Rheumatic fever develops after an infection with Streptococcus, the bacteria that cause strep throat and scarlet fever. Rheumatic Fever is uncommon in the United States, mainly affects children ages 6 -15, and occurs approximately 20 days after strep throat or scarlet fever if mis- or un-treated. I, however, am 27 and they suspect that I have had it for quite some time; 2-3 years even. However, Rheumatic Fever isn’t strictly characterized by its typical symptoms of high fever, chest pain and rash. Streptococcus is a master mimicker, affecting the heart, joints, skin, and brain much the same as autoimmune disorders such as Rheumatoid Arthritis, for which it’s named after. This is why I went to see a rheumatologist in the first place. After being diagnosed with interstitial cystitis and degenerative disc disease with in year, I had multiple doctors suggest I see a rheumatologist because I was a prime candidate for an autoimmune disorder.
Rheumatic Fever is diagnosed by looking at your ASO titer. ASO, or Anti-streptolysin O, is the antibody made to fight the toxin produced by most strains of streptococci. The average person, having had strep at least once in their life, has an ASO titer of around 0-100. After you get strep your ASO titer elevates as your body fights the infection, peaks up to around 200 a couple weeks after infection then falls to pre-infection levels within 6-12 months. In December, my ASO titer was 935, more than 9 times higher than the average person’s. This level is higher than any amount I could find on the internet when I was researching my diagnosis. I found one in the 700 range but most papers and articles were for patients with 400 or less. Pretty amazing considering I don’t feel that sick, although I have been more sick, more often than I have at any other period in my life. I also had my genes tested and I tested negative for all autoimmune disorders but positive for genes which code for gluten intolerance. Gluten intolerance could be a factor in all this but we can talk about that another day…

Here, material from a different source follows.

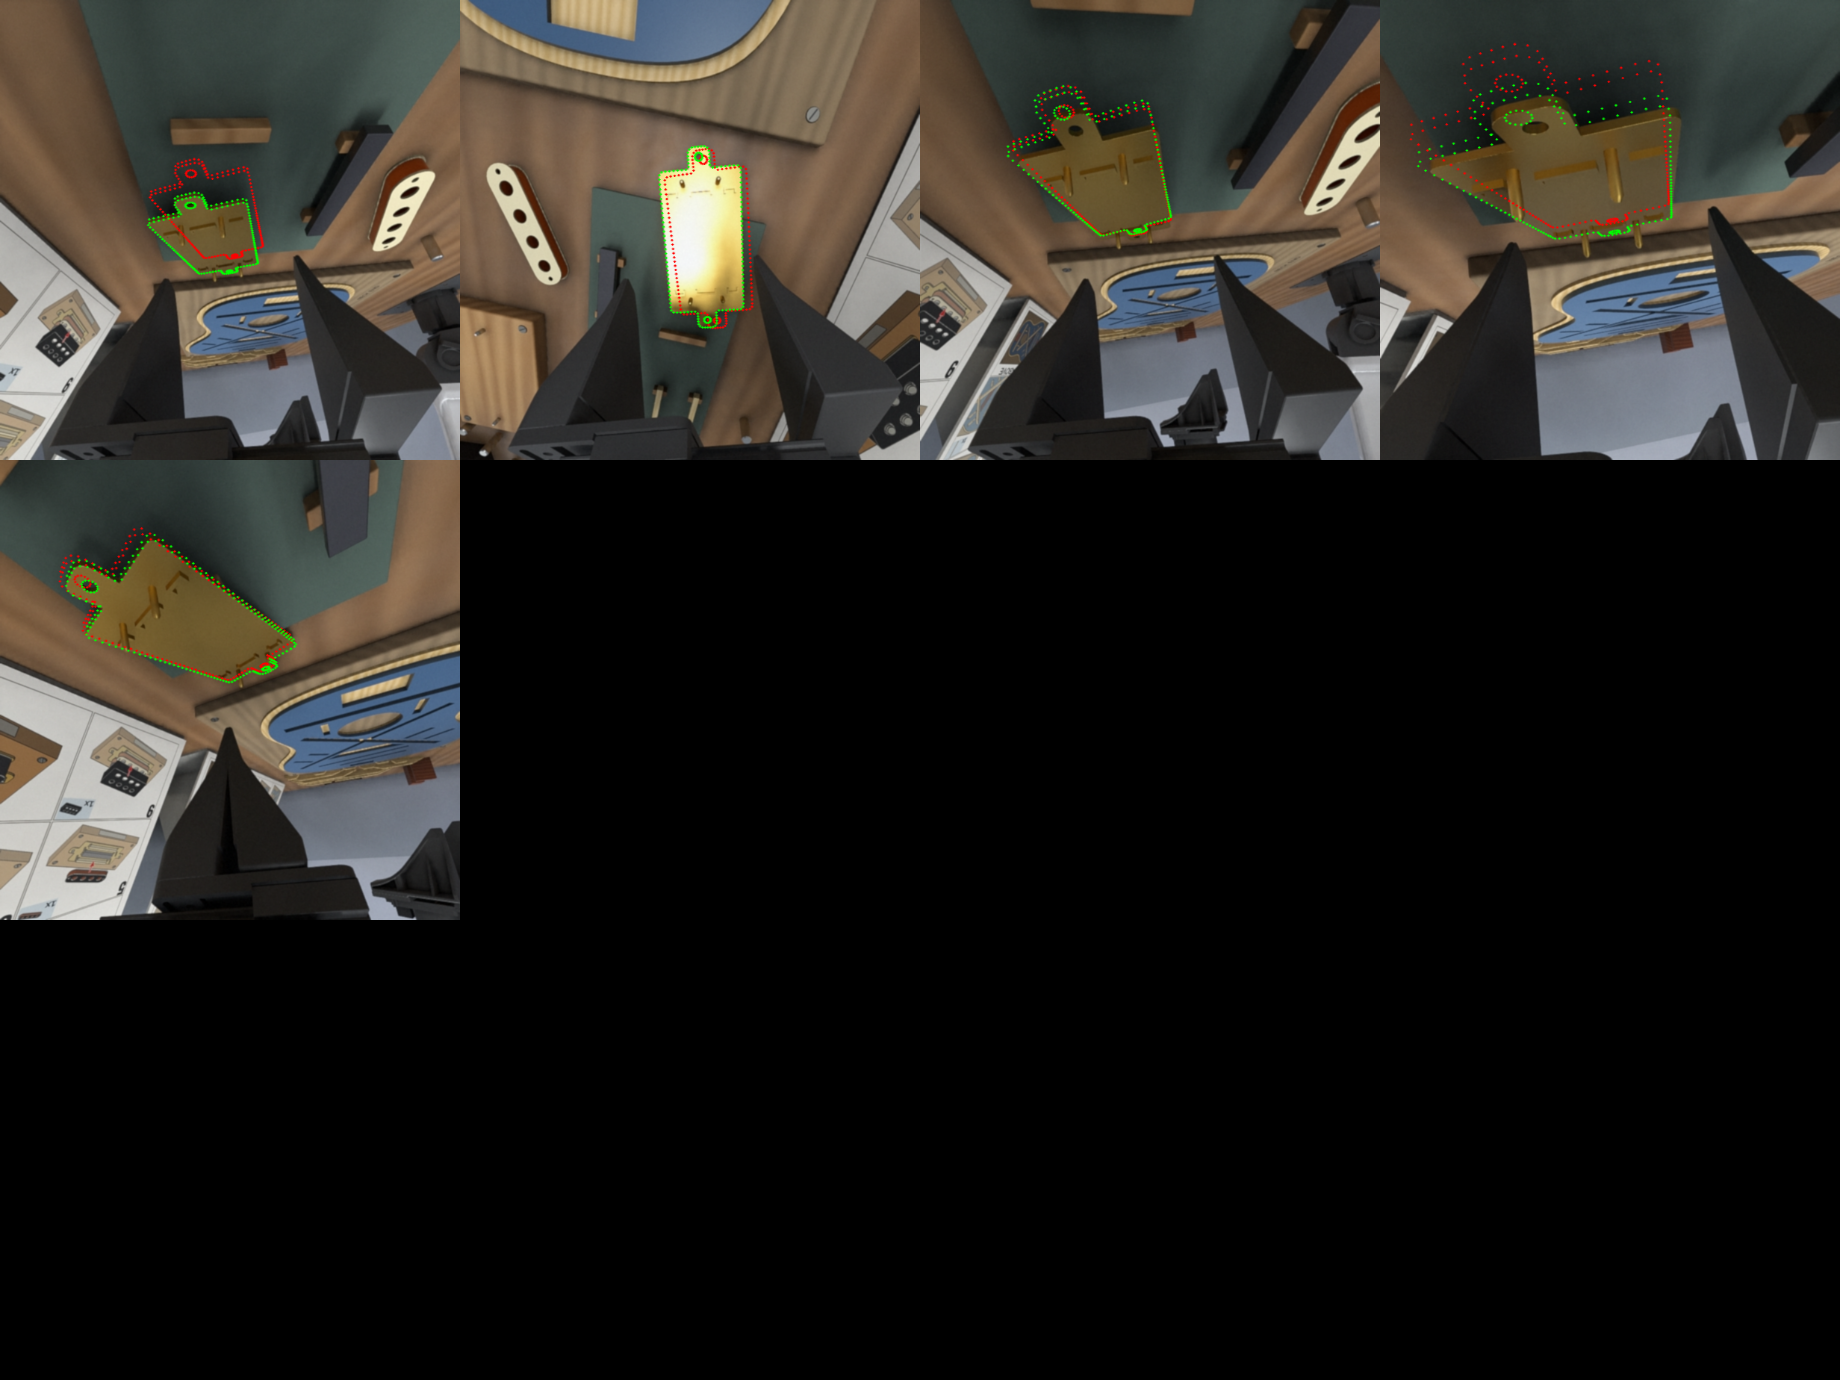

Treatment for Rheumatic Fever is deep tissue penicillin injections once every three weeks for 6-18+ months. They will test my blood every 4 months to see if my ASO titer is decreasing. Hopefully it will work because I’m sick of getting sick and, from the sounds of it, it’s the only option!
So, while the bad news is, even after months of treatment, I am still susceptible to contracting it again, the good news is, I don’t have an autoimmune disorder and rheumatic fever is totally manageable!